The New York Choral Society started out with distressingly American vowels and slightly vague diction, but perhaps they had a talking-to, or just needed to settle in, because matters did improve. The demands made on them are considerable--the embodiment of armies, harems, terrified citizenry--and they rose to the occasion. Their best work was in the poignant chorus "Gerusalemme," in which the crusading/pilgrim hosts contemplate the holy and unattainable city. In the small role of Pirro, squire to the perfidious bass-baritone, Brandon Cedel sang solidly and had a good presence, although in the background of the drama. Courtney Johnson, as Oronte's mother Sonia, sang expressively, displaying a distinctive plummy timbre, but with clarity as well as richness. Noah Baetge, a much-awarded young singer, was very impressive as Arvino, with a muscular, ringing tenor. As Pagano, the patricide, hermit, and eventual military hero (it's a long story,) Kevin Short delivered a solid performance in a difficult role. Although he lacked some of the panache of the other two principals, he sang strongly and sonorously throughout.

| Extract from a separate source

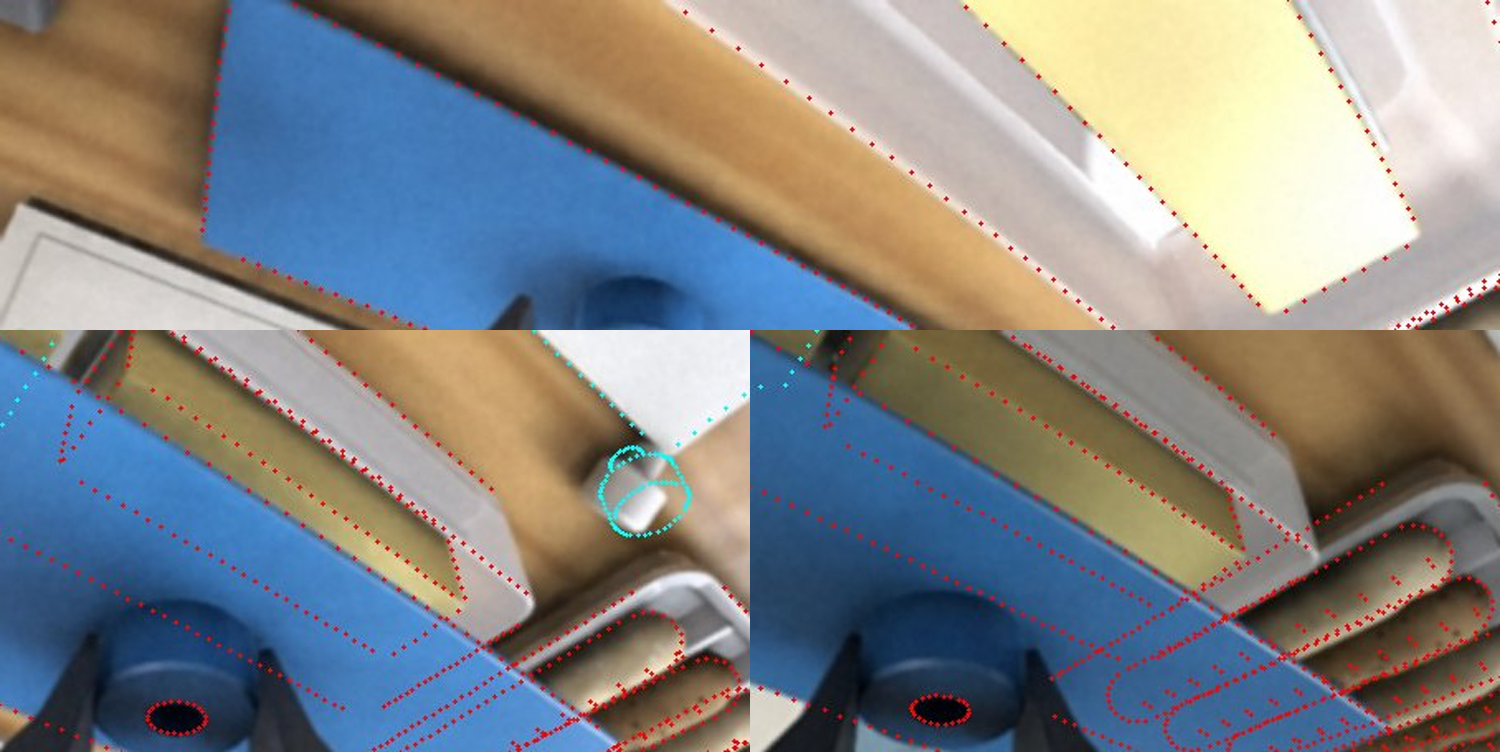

Michael Fabiano compelled attention from his first entrance to his posthumous, frisson-inducing serenade. The high tessitura and long phrases of "Le mie letizie infondere" apparently held no terrors for him, and he infused them with ardent yearning. This performance marked Fabiano's first major role in NYC, and the audience was enthralled, waiting in electric silence to express their collective enthusiasm in applause. Verdi's tenor roles are not usually notable for nuance, but Fabiano, with warm-toned, fluid, and charismatic singing, made Oronte a magnetic and sympathetic presence. The good chemistry--vocal and dramatic--which he enjoyed with Meade's Giselda was much appreciated by me; I confess to becoming misty-eyed during the duet in which they resolved to face future hardships together, clutching each other's hands. The famous Act III trio was carried off brilliantly; this is the tenor's death scene, and Fabiano's singing built steadily in intensity of fervor, serving the melodrama without wallowing in it.  The sudden movement with which he clutched Giselda's hand, dropping his head to her shoulder in death, caused a collective intake of breath. Angela Meade boasts an unusual combination of vocal agility, flexibility, and sheer power, which she used intelligently in the role of Giselda. Giselda spends much of her on-stage time praying, but Meade made this much more interesting than it might be, spinning out pianissimo yearning (in "Se vano è il pregare") and shrieking her righteous anger (in the Act II finale, most conspicuously) with equal fervor. Meade does most of her acting through the voice (at least in concert) but this was anything but emotionally flat. The transition demanded by the final scene from stunned and solitary grief to incandescent prophecy was handled with remarkable finesse. Plausibility, clearly, is not one of I Lombardi's strengths; but given strong performances, it still has considerable power.

Quickly snuck bows photo:
L-R: Short, Fabiano, Meade, Queler


  1. What about Soprano Elizabeth Baldwin?

    1. She was FABULOUS as Viclinda!!!!

    2. I'm glad you enjoyed! Personally, I found Baldwin's prominent vibrato distracting. Also, I thought she struggled somewhat with intonation. In any case, I didn't want to mention her only to detract, since she has a nice instrument, and the work on her website http://elizabethbaldwinsoprano.com/media.php does show her in better form than I thought she appeared last night.

  2. Were you at the same performance I was at last night? I think you mixed up Ms. Baldwin with Courtney Johnson! It certainly is easy to mix up singers - especially when they were both wearing black dresses. Ms. Baldwin sang a beautiful Viclinda, mother of Giselda who stood next to Ms. Meade throughout the entire first act, her voice was rich and creamy and matched Ms. Meade's perfectly to create wonderful unity.

    1. No, sorry, I'm quite sure I am not mistaken in the identity of the two singers; I'm afraid you're left with no alternative to believing me mistaken in my assessment of them.